(Reuters) – U.S. regulators are slated to decided by Monday whether to approve Biogen Inc’s controversial Alzheimer’s disease drug, and Wall Street analysts and industry observers are deeply divided on its chances of making it over the finish line.
Given the desperate need for anything that can help patients with the mind-wasting disease, some analysts are betting on approval, while others put the chances well below 50%.
If approved, Biogen’s aducanumab would be the first treatment to address an underlying cause of the memory-robbing, condition, which is the sixth leading cause of death in the United States.
The Food and Drug Administration decision will impact not only Biogen and its partner Eisai Co Ltd, but other drugmakers developing Alzheimer’s drugs such as Eli Lilly and Co. And, as a signal of the agency’s permissiveness, the decision could have ramifications for other neurological treatments and the broader pharmaceutical industry.
Aducanumab is an antibody designed to remove amyloid plaque from the brain, but only one of two large-scale trials showed that it significantly slowed progression of the disease. All previous experimental medicines employing the same approach to Alzheimer’s so far have failed.
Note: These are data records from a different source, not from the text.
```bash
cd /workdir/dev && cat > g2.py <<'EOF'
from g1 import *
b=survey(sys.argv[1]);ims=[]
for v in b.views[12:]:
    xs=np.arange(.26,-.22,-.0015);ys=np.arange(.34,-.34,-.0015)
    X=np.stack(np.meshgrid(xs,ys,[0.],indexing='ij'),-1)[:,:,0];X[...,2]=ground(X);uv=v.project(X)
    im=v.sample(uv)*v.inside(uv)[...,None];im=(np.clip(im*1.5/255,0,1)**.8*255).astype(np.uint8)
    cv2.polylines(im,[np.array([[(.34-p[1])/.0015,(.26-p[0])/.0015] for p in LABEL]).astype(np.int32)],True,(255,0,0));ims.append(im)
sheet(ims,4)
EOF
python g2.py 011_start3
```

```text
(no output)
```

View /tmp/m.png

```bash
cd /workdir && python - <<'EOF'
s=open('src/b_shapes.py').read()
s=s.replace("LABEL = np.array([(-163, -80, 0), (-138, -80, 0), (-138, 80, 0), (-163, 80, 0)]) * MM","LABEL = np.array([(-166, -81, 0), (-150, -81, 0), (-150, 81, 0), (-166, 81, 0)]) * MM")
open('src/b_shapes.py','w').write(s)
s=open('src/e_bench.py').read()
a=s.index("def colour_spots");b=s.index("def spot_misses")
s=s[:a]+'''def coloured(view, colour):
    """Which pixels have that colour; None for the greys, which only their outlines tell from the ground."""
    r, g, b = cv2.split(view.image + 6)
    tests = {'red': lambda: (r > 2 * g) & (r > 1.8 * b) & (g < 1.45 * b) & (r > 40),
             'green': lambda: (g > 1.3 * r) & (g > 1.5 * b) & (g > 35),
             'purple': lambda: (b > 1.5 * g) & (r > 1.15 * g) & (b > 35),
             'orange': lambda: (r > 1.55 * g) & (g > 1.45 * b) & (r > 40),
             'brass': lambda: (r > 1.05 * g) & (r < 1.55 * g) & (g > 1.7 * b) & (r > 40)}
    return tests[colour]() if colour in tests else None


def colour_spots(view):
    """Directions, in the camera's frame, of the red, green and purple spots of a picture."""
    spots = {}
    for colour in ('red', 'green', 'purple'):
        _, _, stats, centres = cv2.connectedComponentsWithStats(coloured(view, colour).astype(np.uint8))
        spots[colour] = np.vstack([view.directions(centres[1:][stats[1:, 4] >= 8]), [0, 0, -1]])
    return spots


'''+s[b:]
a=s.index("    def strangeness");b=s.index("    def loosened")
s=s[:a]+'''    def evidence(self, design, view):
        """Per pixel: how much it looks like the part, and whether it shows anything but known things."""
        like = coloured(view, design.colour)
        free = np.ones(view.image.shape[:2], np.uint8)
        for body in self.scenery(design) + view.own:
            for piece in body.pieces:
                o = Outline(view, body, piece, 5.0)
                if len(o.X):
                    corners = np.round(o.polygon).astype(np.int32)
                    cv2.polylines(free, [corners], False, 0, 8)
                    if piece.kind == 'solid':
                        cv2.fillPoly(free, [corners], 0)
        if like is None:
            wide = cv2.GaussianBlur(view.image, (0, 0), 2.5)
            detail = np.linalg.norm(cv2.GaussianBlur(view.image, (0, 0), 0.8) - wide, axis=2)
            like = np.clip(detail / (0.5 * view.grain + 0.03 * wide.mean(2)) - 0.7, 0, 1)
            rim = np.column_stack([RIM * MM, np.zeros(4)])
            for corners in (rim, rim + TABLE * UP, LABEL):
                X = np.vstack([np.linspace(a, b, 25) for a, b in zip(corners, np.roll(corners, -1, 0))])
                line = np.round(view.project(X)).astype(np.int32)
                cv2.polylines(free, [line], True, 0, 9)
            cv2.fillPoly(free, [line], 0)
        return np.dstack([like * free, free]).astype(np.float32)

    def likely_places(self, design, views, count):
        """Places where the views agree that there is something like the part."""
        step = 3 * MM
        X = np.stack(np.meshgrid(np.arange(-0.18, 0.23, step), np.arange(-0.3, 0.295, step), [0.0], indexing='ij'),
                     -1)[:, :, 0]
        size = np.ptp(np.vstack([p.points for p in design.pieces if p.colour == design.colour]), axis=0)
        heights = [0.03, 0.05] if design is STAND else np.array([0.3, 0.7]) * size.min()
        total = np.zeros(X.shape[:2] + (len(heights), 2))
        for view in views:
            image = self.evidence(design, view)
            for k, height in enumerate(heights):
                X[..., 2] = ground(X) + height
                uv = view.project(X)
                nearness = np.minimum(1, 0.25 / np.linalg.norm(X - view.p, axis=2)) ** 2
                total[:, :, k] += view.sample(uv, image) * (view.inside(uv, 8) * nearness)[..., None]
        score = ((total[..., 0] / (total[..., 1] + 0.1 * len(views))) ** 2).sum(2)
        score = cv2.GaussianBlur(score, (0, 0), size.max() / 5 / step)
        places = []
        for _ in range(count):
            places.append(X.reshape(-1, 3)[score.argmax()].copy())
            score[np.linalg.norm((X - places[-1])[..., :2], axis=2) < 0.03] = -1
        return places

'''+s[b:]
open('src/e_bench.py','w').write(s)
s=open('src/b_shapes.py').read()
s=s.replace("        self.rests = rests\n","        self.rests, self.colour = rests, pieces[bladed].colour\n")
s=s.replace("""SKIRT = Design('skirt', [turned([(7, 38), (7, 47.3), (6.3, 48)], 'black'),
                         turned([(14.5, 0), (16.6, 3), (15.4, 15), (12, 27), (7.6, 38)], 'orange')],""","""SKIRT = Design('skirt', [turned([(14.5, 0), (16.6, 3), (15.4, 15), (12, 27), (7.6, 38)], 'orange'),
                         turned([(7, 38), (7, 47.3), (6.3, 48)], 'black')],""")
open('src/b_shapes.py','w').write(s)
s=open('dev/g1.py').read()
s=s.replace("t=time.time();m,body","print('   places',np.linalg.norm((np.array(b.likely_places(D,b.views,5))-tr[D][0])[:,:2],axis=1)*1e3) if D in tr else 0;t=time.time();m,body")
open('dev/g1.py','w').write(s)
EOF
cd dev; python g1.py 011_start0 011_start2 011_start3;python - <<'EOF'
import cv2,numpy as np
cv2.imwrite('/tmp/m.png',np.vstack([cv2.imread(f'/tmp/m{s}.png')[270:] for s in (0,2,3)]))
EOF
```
Patient advocates are lobbying for the drug to be approved, citing the high unmet medical need, but many doctors remain skeptical.
A panel of outside advisers to the FDA voted in November that aducanumab had not been proven to slow Alzheimer’s progression, despite a report from agency staff that said results from the successful trial were persuasive.
“We support a decision for approval of aducanumab … It ushers in a new era of potential treatments,” Dr. Joanne Pike, chief strategy officer at the Alzheimer’s Association, told Reuters.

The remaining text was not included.